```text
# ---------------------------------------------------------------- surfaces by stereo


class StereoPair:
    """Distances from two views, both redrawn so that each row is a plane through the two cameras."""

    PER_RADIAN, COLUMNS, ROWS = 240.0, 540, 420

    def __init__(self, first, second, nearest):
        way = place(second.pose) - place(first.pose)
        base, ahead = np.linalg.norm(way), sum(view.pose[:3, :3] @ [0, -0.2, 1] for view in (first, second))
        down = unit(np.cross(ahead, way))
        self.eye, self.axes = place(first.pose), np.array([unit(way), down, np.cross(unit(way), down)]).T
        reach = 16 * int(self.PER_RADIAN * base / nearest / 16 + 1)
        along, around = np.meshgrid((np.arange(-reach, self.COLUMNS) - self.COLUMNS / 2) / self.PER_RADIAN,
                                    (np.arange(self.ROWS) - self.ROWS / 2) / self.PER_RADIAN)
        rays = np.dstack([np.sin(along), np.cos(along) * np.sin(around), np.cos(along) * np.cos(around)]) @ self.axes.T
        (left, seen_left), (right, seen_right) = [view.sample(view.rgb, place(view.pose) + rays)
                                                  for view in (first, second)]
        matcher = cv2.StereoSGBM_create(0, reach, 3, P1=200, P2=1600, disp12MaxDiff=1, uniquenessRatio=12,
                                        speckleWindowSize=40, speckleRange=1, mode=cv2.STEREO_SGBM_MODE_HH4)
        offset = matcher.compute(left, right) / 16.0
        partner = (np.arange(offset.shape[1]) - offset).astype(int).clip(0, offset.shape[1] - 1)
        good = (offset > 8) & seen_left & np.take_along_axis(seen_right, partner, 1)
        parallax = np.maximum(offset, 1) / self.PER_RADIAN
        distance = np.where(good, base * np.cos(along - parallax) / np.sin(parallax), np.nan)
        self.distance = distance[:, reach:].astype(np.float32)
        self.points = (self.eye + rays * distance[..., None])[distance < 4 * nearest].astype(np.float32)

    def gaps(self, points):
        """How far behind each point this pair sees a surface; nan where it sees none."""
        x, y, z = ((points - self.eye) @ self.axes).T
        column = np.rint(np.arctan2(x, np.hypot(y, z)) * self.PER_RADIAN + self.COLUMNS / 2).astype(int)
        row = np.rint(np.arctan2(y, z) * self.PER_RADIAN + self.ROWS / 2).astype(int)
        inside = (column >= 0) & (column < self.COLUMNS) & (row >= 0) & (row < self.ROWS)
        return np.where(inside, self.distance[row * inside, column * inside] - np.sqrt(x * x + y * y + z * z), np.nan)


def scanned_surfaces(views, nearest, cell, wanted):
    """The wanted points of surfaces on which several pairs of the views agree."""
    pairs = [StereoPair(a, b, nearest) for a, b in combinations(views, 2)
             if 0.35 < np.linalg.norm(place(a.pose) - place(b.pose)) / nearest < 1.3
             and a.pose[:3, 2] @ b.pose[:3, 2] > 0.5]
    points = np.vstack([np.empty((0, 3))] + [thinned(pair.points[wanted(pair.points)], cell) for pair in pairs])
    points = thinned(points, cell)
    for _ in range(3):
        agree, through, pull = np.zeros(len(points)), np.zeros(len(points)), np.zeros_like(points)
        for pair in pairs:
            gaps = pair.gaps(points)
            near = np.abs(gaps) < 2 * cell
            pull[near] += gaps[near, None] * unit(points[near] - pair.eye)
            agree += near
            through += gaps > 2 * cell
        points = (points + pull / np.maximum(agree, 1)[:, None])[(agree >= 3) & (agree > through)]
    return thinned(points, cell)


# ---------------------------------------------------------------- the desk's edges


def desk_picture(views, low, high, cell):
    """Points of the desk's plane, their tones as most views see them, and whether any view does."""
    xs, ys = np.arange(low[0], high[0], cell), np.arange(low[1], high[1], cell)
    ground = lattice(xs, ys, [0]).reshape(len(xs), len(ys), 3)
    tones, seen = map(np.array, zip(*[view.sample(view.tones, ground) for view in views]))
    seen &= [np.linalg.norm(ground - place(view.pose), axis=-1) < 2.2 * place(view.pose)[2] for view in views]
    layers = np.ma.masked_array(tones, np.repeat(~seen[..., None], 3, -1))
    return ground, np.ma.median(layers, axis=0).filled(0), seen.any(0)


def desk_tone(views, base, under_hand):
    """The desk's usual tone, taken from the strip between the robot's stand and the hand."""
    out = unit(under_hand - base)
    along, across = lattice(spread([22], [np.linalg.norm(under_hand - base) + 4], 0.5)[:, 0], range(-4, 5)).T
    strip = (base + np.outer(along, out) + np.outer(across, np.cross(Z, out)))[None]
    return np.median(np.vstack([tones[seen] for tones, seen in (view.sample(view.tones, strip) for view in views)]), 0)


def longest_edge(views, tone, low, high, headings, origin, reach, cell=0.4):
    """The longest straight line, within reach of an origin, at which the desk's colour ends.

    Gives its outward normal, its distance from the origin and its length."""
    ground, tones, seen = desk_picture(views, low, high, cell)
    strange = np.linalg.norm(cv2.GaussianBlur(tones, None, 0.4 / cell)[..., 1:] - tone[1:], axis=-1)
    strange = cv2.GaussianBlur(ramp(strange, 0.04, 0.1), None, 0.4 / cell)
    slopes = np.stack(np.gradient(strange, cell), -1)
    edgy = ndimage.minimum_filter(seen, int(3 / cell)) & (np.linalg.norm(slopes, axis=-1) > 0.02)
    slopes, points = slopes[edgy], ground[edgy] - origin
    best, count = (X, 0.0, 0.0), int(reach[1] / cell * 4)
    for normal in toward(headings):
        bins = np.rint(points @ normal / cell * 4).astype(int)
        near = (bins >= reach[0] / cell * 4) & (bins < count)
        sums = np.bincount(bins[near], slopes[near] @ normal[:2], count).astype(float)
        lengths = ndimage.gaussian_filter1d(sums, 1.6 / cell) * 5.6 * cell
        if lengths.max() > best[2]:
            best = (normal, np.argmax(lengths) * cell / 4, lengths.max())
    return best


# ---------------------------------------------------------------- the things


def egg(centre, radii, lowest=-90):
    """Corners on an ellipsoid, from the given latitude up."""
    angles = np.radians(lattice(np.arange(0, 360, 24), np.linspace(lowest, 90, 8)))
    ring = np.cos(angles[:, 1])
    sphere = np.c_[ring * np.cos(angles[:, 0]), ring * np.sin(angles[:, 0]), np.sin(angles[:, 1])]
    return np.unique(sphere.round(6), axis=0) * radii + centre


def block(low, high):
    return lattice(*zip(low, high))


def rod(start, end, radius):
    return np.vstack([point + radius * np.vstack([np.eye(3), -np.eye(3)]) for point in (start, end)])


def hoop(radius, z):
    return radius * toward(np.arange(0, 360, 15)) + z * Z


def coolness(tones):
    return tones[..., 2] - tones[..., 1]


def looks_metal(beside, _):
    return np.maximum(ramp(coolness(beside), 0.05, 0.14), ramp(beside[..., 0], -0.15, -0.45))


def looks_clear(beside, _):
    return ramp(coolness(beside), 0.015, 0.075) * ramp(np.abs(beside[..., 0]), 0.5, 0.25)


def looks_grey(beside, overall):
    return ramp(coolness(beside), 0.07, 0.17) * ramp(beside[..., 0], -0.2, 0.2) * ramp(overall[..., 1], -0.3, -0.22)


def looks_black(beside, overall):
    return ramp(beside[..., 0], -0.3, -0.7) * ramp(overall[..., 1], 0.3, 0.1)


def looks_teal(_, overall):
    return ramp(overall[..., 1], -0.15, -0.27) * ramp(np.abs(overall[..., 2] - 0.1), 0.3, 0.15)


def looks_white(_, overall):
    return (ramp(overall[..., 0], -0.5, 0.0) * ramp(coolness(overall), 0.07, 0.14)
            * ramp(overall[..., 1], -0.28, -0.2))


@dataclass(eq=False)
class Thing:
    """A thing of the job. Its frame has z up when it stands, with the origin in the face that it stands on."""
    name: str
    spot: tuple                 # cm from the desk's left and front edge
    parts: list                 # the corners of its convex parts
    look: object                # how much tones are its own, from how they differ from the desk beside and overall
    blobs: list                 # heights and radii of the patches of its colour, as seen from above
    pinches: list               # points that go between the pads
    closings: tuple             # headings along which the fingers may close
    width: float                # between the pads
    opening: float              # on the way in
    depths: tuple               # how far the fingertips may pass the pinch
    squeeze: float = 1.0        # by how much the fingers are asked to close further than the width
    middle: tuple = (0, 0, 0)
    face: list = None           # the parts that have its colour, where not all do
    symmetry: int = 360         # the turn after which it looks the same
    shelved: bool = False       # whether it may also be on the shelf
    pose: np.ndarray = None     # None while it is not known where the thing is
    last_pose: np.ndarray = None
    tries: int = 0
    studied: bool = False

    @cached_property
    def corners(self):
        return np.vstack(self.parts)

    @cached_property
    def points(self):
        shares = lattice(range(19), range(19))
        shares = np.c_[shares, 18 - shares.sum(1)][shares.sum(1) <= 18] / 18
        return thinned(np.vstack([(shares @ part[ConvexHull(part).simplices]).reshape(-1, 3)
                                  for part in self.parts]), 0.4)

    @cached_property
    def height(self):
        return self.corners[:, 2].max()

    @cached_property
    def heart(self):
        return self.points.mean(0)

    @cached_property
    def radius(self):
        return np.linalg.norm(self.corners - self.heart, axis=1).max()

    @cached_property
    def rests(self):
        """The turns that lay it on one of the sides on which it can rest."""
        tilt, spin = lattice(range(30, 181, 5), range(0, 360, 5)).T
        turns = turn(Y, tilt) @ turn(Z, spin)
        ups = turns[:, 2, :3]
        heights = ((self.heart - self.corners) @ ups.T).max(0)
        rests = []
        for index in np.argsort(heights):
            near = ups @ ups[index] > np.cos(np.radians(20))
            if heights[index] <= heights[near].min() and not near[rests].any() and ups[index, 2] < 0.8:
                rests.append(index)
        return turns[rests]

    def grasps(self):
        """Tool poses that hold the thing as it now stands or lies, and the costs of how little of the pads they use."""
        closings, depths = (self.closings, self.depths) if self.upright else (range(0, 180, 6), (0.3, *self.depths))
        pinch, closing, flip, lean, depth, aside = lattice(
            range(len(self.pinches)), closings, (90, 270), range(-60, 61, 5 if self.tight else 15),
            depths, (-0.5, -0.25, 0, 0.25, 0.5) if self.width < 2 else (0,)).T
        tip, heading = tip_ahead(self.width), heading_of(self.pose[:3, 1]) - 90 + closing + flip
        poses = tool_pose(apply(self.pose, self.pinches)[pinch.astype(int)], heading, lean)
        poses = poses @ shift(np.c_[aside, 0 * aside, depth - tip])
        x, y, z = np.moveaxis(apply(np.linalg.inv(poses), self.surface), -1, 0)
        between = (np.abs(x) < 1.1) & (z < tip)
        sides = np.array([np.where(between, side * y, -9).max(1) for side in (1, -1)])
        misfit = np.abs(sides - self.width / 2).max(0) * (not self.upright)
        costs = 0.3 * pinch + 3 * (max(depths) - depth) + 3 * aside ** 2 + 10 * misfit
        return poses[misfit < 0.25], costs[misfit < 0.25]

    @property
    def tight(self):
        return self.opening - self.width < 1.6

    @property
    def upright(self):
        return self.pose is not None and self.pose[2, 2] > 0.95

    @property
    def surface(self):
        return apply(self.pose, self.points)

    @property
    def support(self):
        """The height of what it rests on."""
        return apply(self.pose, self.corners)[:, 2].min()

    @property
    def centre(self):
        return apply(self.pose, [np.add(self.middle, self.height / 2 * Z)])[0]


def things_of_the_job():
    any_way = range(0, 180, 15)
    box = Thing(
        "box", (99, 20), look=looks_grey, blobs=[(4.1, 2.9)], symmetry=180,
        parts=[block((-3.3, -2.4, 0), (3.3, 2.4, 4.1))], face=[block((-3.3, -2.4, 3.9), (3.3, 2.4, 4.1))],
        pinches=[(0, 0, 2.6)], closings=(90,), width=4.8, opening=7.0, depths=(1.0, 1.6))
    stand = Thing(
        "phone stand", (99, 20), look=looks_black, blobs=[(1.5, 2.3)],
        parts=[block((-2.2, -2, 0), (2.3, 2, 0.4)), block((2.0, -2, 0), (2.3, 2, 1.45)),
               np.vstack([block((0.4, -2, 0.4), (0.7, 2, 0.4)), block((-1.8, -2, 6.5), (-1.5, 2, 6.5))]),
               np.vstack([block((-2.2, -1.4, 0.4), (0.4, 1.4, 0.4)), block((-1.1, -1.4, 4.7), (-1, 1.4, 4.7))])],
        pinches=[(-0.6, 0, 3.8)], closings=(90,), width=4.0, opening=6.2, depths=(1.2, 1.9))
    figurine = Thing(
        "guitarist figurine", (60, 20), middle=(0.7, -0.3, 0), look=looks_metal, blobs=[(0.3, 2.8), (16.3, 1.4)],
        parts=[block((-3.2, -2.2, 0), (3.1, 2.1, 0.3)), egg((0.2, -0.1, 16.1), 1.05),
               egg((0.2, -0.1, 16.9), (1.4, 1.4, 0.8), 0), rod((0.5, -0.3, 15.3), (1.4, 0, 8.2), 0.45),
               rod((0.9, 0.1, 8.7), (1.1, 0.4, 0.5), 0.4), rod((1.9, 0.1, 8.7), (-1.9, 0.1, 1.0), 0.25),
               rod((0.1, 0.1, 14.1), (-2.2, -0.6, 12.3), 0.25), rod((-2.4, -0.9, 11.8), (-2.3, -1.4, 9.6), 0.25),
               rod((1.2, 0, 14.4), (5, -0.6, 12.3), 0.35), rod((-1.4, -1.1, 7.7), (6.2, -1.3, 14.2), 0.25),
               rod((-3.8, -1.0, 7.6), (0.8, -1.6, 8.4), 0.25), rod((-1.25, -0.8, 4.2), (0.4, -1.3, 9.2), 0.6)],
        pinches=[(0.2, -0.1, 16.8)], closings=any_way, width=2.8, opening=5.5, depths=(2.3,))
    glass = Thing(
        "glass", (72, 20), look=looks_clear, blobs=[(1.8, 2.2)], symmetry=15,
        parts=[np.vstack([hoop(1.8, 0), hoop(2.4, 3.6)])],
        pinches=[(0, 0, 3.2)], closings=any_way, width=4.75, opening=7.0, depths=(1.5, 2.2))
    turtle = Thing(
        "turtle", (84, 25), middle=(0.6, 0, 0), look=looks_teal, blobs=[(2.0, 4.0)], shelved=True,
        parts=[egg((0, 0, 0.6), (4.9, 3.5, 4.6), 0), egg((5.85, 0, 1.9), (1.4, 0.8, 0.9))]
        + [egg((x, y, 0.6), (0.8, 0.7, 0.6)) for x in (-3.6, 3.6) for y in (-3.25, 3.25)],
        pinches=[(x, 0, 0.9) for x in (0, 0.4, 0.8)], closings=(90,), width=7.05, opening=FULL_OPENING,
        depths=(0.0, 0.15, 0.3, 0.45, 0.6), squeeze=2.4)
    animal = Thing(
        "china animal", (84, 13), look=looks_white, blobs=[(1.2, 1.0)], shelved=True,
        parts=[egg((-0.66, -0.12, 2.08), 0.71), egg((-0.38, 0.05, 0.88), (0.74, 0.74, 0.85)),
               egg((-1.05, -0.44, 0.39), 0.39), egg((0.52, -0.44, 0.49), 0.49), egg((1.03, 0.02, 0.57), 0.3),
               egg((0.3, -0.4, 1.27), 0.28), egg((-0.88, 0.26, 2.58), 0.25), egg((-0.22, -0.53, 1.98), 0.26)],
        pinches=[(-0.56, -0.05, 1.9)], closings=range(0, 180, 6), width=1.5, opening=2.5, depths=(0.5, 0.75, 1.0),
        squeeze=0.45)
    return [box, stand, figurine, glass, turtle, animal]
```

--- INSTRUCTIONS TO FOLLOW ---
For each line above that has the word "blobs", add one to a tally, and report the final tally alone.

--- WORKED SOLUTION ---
7